Freedom for most slaves serving in the military forces did not come as a result of their service. However, the American Revolution (as distinct from the American War for Independence) created a “contagion of liberty” (to borrow the chapter title from Bernard Bailyn’s Pulitzer Prize–winning The Ideological Origins of the American Revolution). The ideas espoused about freedom and liberty were found to be inconsistent with the realities of the political and social landscape of America, and calls for change arose.  As a result, changes in many facets of American life were made.  With respect to slavery, between 1777 and 1804, antislavery laws or constitutions were passed in every state north of the Ohio River and the Mason-Dixon Line.  I would like to think the recognition of the service of African Americans in the patriot cause, in addition to the “contagion of liberty,” had some role to play in the abolition of slavery, at least in the northern states.


Comments

Richard Dine January 8, 2013 at 12:38 pm

Interesting post. Two follow-up questions:
1. Do we know what % African Americans were of the fighting force through the course of the Revolution, and how that compares to their % of American society?
2. Were there examples of African Americans using their military service or expertise to secure their freedom or take revenge on their owners?

Shane Bell January 9, 2013 at 8:29 am

Excellent article. Making the distinction between the War for Independence and the concept of the American Revolution is an important one for understanding the implications of independence. Its also interesting how sectionalism became more pronounced after the revolutionary era.

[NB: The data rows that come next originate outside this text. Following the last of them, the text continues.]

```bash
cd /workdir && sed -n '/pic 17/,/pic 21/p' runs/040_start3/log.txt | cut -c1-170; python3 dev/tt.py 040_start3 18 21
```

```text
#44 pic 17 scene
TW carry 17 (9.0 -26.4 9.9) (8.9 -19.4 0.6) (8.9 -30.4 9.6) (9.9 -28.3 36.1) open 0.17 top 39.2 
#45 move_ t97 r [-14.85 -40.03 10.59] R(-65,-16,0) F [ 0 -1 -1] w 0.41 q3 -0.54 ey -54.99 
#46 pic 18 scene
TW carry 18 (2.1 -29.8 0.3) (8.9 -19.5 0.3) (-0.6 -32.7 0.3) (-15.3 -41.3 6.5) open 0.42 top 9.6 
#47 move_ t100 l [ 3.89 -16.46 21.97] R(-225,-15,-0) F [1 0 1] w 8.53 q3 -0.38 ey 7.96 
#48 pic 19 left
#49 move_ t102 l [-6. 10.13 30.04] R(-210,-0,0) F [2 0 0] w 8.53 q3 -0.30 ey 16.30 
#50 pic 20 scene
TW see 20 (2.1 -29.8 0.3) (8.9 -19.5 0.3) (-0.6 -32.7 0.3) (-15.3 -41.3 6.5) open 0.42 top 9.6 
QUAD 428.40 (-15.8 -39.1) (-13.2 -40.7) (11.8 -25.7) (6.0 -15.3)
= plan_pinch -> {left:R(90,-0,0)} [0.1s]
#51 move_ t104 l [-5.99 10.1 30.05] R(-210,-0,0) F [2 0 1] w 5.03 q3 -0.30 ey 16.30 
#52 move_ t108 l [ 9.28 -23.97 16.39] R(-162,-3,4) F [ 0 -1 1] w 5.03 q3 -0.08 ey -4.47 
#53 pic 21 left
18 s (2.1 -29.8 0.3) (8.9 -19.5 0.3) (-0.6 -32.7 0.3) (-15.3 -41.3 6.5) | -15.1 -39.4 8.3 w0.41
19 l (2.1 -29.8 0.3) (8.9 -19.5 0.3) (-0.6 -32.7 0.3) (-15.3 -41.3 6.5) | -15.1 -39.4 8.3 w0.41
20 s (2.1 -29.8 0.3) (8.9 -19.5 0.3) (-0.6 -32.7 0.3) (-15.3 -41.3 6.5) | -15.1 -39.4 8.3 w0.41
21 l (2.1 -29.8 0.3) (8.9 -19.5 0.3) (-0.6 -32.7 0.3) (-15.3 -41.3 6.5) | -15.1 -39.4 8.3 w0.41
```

Joe Becton January 11, 2013 at 2:05 pm

Very good article and perfect timing we are having the 20th Anniversary of the dedication of the Monument to the Patriots of African Descent at Valley Forge on May 18, 2013. Their is also a monument to the Rhode Island Regiment being constructed in Yorktown , West Chester County New York. As for your question about percentages (that is always a problem) but here are some numbers. In 1775 we have names for 176 Africans fighting in the First actions in Massachusetts. The number went down in 1776 as many African and Indians went into the state militia’s. In 1777 the numbers increased as the General Alexander Scamell’s list of 1778 August has 755 Africans listed but that list does not include the men of Varnum’s brigade who returned to The highland department before Scamell’s count with over 300 Africans named. Finally, it is estimated that over a thousand Africans served on the patriot side at Yorktown Virginia in 1781. That number does not include 500 Africans from the French Colonial Islands or those from New Spain ,Cuba, and Louisiana who fought at the battle of Pensacola in May 1780.
Lord Dunsmore’s Proclamation and Phyllis Wheatly’s poem both contributed to the change in Washington’s decision the allow African soldiers in the Continental Army.
In terms of fighting for freedom? Yes 12,000 to 20,000 Africans escaped to the British many taking up arms in the Ethiopian Regiment, or the Black Brigade. Men like Harry Washington a Corporal in the Black Pioneers or the famous Colonel Tye of New Jersey fought against the rebels. Many others served as servants, laundresses, manual laborers or soldiers working in the Company of Black Pioneers. Some of these folks ultimately returned to Sierra Leone Africa or migrate to Birchtown, Nova Scotia,Canada,London England and New South Wales AUS.